Keywords: Feedback, Criticism, Faculty development, Professionalism, Multicultural approach
Giving and Receiving Feedback are not Easy
Training in how to give and receive feedback is very important in the medical field, where mistakes in medical diagnosis or clinician’s bedside manner may mean the difference between life and death and thus must be corrected. Although this kind of training has been emphasized for decades, medical professionals continue to struggle with these skills [1–6]. Why is the existing training less effective? In this context, this article deals with how to effectively receive feedback, especially criticism, for the following reasons: (1) If a recipient is not well prepared for feedback, giving feedback is not easy or may be less effective as evidenced in the cases provided below; and (2) if adults in the medical profession can be well trained and practiced in receiving criticism, receiving other feedback will not be a problem and giving feedback will be less difficult.
Case 1
A medical student copied the previous day’s patient’s note and made a few minor edits but left outdated information in the plan. The resident who supervised the student admonished the student for his incorrect way of writing the patient’s note. The student was embarrassed and avoided writing a note the next day.
Case 2
A patient arrived at the physician’s office early, then waited an hour to be seen. Once she was in the room, she angrily complained to the resident. The resident was upset and anxious and had difficulty focusing on the issues that prompted the visit.
Case 3
A pharmacist noticed that a physician incorrectly prescribed an antibiotic to which the patient had an allergy. Before filling the prescription, he contacted the physician’s office. The physician spoke angrily to the pharmacist and then sent a different prescription.
Case 4
A new physiology teacher received a low score in student evaluations on a question asking “whether this teacher encouraged students’ questions.” Learning from this feedback, she deliberately allocated specific times for questions during her lectures the next time she taught the class. To her surprise, there was no significant improvement in her score and she felt wronged: “What nonsense! Why are they still complaining about this? These students are so unreasonable.” She didn’t realize that while she was lecturing, she often turned a blind eye to students who raised their hands outside of the allocated question time.

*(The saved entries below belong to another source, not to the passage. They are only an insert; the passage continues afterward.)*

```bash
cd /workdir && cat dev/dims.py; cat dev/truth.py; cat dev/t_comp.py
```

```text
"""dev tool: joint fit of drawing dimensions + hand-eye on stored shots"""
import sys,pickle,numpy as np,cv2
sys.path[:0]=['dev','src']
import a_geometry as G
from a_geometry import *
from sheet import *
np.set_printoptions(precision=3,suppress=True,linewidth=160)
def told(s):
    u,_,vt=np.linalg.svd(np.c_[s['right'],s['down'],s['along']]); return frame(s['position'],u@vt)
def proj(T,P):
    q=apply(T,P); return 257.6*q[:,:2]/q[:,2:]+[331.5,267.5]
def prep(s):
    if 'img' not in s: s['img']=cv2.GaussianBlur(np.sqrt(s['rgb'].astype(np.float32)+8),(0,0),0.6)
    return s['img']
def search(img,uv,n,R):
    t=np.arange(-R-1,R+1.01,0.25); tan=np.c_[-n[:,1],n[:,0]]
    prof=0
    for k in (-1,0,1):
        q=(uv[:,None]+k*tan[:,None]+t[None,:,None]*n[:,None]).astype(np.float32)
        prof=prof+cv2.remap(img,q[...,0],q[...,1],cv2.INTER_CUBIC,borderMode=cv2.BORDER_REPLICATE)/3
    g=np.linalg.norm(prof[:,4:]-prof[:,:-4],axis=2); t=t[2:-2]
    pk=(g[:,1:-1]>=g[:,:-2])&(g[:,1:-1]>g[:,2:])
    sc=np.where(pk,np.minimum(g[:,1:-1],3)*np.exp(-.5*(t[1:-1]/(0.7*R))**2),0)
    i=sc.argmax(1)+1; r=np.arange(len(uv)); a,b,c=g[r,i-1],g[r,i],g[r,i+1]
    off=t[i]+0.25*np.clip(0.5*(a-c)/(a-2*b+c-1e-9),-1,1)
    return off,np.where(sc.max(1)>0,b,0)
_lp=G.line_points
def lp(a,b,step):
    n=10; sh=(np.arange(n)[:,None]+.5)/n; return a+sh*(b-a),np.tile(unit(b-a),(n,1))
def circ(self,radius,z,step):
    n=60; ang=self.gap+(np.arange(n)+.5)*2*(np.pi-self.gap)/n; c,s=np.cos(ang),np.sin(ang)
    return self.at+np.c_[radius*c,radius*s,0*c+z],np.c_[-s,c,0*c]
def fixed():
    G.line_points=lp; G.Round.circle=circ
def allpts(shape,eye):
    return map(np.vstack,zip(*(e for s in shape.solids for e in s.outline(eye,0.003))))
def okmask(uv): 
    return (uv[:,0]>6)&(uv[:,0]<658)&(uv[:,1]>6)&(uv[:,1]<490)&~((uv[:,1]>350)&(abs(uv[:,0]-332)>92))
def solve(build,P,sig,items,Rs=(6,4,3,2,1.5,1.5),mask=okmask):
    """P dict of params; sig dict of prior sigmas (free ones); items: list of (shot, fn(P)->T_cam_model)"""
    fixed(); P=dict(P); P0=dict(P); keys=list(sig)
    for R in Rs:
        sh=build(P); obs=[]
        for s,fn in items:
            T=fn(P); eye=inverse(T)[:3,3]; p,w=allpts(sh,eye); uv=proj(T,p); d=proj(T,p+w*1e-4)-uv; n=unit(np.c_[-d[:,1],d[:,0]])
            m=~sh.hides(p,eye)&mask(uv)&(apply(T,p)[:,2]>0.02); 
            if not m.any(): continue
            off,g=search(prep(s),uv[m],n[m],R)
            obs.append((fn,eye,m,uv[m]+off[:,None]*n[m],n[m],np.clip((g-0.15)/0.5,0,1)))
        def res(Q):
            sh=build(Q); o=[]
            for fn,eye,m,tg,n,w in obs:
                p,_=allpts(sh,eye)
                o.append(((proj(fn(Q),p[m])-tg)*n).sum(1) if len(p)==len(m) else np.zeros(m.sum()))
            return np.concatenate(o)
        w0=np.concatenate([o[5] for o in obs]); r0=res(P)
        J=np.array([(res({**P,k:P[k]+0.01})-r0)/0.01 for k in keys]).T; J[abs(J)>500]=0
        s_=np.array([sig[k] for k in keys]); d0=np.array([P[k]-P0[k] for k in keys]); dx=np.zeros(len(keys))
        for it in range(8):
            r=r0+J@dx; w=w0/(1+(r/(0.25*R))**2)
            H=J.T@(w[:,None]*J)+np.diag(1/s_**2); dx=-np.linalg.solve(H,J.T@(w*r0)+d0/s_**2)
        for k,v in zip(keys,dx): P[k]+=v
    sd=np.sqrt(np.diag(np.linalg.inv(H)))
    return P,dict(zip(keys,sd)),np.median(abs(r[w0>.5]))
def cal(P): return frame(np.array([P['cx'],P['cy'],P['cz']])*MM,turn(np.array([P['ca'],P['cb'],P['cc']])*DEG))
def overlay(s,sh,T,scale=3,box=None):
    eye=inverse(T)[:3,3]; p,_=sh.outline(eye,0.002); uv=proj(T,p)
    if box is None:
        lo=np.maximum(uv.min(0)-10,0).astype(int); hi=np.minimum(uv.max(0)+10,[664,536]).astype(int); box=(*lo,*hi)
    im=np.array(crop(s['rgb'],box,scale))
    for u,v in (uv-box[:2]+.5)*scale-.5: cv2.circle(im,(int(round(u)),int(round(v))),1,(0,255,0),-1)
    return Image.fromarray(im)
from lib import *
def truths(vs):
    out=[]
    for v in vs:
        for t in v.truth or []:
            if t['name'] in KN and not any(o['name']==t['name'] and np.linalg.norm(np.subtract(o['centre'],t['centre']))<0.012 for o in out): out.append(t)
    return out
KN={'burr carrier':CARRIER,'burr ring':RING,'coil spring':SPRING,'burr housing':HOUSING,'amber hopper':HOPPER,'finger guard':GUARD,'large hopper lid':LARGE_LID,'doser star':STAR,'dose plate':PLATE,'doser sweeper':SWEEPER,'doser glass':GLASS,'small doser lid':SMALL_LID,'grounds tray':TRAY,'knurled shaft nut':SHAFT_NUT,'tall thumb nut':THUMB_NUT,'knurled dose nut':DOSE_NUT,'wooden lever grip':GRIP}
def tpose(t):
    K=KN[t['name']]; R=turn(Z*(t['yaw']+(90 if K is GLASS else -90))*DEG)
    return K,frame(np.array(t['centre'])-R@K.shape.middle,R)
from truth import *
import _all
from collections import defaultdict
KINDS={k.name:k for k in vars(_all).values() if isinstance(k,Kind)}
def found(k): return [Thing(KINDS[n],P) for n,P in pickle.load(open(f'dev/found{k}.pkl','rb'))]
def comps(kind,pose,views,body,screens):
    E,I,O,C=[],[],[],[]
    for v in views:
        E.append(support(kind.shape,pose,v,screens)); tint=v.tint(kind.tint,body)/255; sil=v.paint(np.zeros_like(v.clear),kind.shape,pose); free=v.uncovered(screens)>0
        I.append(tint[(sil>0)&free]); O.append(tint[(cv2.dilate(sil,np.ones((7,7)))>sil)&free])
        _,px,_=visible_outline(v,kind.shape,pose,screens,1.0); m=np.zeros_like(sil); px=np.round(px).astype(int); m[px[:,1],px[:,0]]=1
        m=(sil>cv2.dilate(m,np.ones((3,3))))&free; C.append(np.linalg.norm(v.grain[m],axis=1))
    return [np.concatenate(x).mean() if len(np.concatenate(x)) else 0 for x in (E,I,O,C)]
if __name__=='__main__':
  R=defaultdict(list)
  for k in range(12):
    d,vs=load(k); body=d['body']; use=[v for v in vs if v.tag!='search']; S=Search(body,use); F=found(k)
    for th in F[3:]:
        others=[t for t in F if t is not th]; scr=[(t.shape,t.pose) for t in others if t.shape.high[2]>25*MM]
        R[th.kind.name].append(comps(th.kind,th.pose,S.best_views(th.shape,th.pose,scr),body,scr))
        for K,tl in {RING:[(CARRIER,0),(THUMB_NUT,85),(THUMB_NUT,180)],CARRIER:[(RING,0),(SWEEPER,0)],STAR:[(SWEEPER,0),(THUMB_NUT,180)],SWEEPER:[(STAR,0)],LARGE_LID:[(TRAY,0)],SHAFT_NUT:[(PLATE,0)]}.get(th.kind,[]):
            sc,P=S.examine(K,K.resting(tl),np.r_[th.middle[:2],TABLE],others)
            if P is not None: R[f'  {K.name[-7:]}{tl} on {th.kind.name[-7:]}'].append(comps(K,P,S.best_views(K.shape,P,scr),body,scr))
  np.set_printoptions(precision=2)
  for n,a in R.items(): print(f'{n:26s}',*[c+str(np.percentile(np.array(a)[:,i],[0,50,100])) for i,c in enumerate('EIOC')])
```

In the first three cases, the recipients were able to realize what was wrong with their responses but lacked the readiness to receive criticism. The recipient in case 4 was originally willing to accept criticism to improve, but because she was not able to realize what was wrong with her behavior, she thought the criticism was wrong. Hence, a recipient’s readiness to receive criticism is not a simple issue.
The difficulty of receiving criticism is also reflected in the coping strategies presented in training materials as well as on the internet. As part of our faculty development, Oakland University William Beaumont School of Medicine’s faculty conducts training every year in how to give and receive feedback or criticism in multiple directions: from clinicians to residents, from course directors to students and course teachers, from students to students, from students to teachers, and so on. Similar training and research on this issue is popular in the field of medical education [1–8]. During this kind of training, trainees are trained to practice the following actions to prepare to accepting criticism: “anticipate,” “keep calm,” “remain an adult,” “listen carefully,” “empathize with your critics,” and “give yourself a confidence boost” [9]. These suggestions prompted us to ask the following questions:
Do adults generally have low self-esteem and so cannot keep calm in the face of criticism, thus necessitating a conscious effort to boost their confidence in order to cope?
Can a conscious effort truly boost one’s confidence?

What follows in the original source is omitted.